【読む】石井正己『震災と語り継ぐ』

 ベンゾー(石井正己)先生が震災について講演した記録をまとめた本を、三弥井書店から出版した(2800円+税)。副題は「巻頭大震災の記録と東日本大震災の記録」だから説明は不要だろうし、講演記録そのままだからとても読みやすい。全4章に整理されている中の第Ⅳ章は「柳田国男宮沢賢治井上ひさしーー文学の力」と題されて3本の講演が載せられている。

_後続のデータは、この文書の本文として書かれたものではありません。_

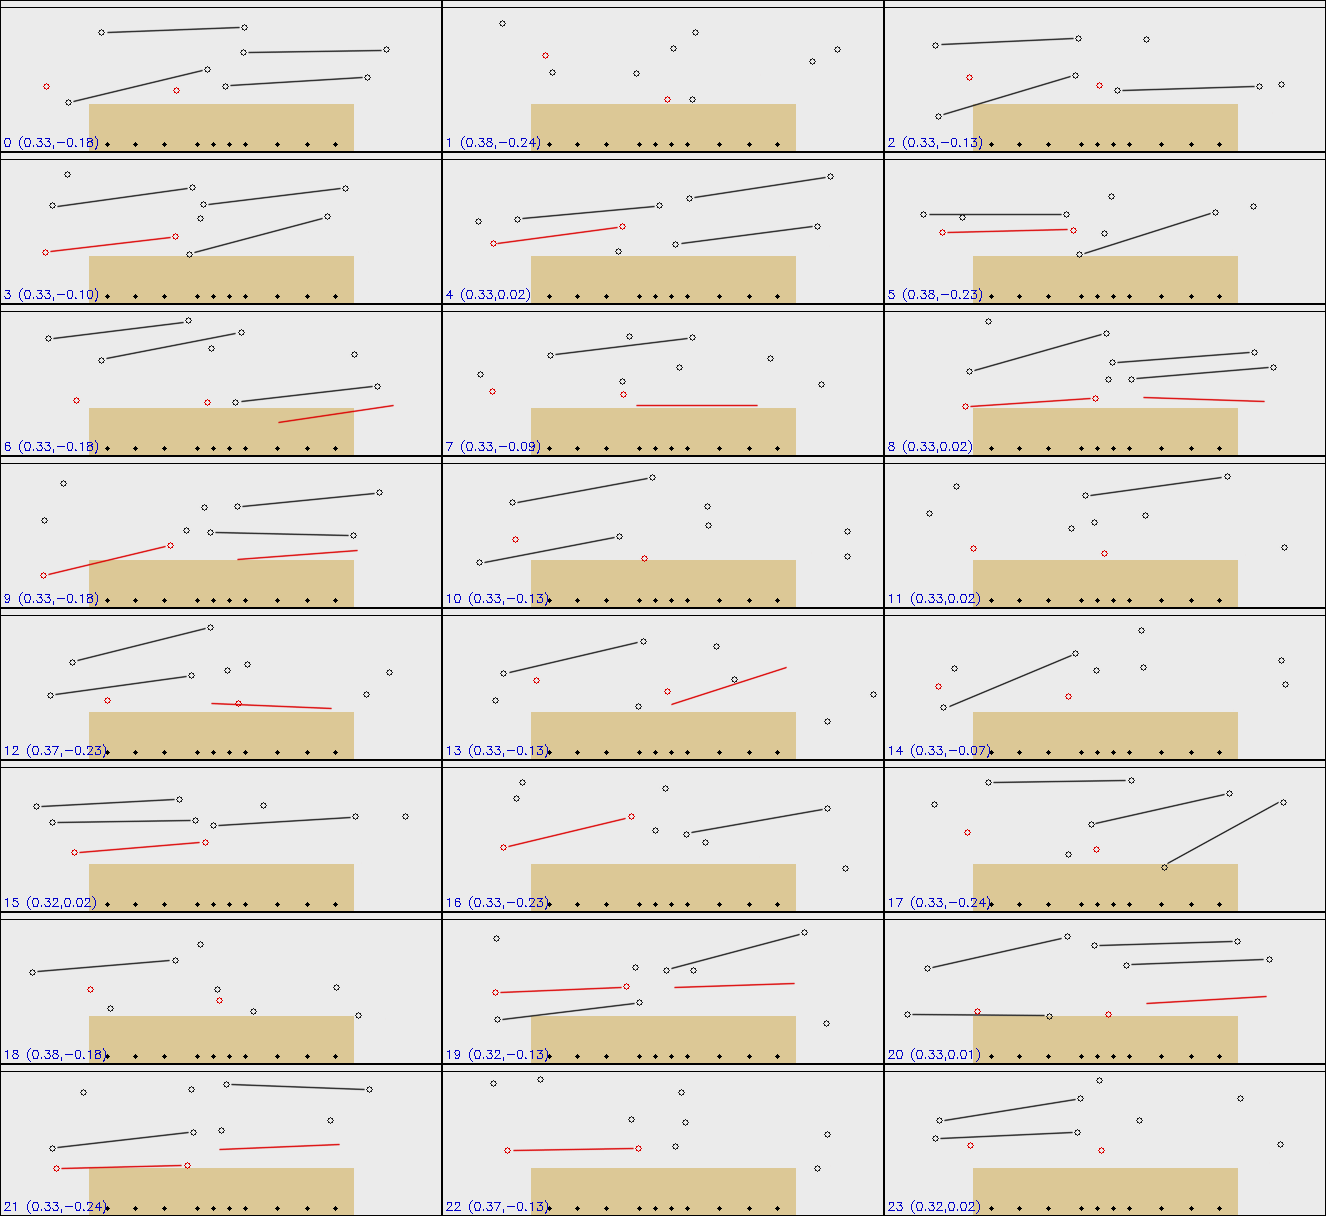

 早速「宮沢賢治を食う!ーー「グスコーブドリの伝記」」というのを読んだら、ベンゾーさんのテクストを細やかに読み取る感性と能力に驚いたヨ。柳田の「遠野物語」について緻密な注釈で圧倒されたことはあるけど、文学テクストをこれほど丁寧に読み解いている賢治論は類例が無いかもネ(あまり賢治も賢治論も読まないボクが言うのも変だけど)。「フランドル農学校の豚」という作品について、以下のように論じてます。

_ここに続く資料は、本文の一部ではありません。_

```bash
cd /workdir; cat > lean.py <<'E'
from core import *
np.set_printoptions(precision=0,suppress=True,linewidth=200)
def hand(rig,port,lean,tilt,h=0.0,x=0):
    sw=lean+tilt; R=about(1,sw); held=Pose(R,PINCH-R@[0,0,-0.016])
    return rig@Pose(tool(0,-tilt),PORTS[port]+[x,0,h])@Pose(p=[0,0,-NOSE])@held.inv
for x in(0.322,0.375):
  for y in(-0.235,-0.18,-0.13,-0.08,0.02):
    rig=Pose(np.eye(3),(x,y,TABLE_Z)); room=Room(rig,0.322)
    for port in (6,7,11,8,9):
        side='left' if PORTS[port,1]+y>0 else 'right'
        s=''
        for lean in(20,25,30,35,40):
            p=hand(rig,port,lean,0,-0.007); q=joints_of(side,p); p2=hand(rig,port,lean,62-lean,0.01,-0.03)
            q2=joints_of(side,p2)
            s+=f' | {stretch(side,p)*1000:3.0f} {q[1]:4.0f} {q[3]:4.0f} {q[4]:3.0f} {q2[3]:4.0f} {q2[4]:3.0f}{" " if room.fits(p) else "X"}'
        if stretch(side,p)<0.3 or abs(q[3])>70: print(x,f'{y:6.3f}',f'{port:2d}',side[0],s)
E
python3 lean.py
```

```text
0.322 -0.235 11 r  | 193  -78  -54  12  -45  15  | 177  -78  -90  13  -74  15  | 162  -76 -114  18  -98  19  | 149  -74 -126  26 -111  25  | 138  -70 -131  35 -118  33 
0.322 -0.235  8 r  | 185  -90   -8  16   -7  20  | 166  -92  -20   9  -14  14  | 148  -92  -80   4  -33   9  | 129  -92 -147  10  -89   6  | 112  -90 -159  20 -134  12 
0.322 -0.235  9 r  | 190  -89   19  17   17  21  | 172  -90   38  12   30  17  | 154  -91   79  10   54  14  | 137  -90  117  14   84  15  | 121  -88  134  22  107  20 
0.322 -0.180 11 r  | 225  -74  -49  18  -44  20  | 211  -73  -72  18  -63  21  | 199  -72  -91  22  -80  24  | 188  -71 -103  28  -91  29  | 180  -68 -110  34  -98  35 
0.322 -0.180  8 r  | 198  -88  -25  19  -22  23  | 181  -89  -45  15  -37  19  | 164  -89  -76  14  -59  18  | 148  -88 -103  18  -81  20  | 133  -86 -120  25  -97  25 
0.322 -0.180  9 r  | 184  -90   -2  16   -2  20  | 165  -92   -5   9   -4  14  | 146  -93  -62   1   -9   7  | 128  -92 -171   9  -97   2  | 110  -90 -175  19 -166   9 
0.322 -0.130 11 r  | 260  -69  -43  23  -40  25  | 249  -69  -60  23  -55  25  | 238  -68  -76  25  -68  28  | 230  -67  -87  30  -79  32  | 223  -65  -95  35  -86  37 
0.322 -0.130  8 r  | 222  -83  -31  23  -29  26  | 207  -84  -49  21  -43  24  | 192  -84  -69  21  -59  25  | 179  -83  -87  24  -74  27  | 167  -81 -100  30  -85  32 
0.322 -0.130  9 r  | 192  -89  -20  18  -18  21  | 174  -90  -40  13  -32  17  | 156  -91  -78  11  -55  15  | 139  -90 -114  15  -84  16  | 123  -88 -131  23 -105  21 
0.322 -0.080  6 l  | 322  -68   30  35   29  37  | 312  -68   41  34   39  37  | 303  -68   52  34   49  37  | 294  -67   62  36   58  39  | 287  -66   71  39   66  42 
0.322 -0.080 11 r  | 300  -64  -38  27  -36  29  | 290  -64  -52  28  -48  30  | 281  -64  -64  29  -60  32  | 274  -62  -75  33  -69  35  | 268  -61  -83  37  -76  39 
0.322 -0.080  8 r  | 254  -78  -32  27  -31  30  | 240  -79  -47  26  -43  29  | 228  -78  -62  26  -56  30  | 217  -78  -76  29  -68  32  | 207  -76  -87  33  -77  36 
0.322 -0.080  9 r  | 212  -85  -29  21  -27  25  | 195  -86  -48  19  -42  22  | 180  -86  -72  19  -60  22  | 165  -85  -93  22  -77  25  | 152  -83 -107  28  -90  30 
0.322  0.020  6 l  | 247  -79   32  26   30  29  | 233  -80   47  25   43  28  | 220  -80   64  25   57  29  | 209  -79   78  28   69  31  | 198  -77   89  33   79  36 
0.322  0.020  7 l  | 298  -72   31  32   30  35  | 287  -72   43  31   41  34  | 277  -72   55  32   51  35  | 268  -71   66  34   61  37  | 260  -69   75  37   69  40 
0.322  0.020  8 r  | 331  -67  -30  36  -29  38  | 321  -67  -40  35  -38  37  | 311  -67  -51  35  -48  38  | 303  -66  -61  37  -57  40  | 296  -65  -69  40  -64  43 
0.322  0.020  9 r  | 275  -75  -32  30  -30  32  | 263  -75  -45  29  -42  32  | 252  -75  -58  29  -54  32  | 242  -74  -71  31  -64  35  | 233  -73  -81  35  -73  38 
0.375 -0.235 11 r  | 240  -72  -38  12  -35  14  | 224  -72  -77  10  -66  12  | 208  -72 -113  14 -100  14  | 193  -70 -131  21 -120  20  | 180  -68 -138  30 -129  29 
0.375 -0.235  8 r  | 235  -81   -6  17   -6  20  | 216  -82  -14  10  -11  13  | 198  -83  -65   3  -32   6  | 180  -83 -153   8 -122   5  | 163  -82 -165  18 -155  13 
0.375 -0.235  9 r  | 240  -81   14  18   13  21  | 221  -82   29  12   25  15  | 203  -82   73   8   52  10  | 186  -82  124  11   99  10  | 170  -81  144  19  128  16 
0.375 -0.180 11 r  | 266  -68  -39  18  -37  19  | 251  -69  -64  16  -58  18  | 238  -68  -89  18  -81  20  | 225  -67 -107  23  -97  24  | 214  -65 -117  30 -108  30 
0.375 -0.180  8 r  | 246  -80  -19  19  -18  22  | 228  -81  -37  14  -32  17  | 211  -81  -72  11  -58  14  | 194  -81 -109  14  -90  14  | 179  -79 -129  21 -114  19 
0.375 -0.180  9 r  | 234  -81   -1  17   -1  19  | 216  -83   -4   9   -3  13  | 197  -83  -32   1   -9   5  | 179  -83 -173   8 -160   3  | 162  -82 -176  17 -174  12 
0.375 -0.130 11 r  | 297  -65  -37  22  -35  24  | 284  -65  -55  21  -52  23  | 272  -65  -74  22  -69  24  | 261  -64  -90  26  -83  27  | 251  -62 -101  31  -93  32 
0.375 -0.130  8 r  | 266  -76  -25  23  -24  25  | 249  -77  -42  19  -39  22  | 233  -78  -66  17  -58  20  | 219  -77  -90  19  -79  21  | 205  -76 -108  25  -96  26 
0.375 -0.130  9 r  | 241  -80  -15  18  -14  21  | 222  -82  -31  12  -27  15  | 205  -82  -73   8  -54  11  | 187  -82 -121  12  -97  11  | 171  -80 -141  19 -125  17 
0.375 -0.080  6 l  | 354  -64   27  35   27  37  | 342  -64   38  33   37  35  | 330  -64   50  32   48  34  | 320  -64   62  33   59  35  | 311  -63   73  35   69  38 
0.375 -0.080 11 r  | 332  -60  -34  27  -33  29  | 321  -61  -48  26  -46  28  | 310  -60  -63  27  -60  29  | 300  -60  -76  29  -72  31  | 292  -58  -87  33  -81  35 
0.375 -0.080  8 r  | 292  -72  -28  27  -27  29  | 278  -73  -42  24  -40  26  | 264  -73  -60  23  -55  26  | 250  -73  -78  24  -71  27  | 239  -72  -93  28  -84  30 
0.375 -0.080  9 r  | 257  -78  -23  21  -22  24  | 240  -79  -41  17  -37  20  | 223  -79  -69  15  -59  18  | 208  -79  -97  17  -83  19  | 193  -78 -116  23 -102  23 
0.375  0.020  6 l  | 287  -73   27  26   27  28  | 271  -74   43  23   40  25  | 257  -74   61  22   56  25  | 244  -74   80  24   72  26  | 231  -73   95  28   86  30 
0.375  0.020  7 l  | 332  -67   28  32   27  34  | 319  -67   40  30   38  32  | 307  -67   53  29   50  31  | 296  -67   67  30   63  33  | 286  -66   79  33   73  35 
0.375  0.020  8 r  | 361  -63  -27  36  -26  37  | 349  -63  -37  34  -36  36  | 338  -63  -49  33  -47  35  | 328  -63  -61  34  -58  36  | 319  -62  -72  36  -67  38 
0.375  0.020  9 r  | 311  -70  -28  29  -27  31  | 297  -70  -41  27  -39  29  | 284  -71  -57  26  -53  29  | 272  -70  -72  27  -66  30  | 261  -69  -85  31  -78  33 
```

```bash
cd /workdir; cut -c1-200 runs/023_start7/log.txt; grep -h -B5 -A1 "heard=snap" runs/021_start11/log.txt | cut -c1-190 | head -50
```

 《この童話は、農学校で実験的に飼育されている豚の気持ちになって、豚の立場から飼育を見つめているのです。(略)こういう世界を描いた作家は他にいません。人間が豚を飼育するのは当たり前だという人間中心主義的な価値観ではなく、豚の気持ちになって考えてみるのです。こうしたことができた作家は宮沢賢治だけでしょう。それは、人間の食生活そのものを問い返すものになっています。》

 これだけでもボクの感銘が伝わればいいのだけど、自分で読んでみておくれ。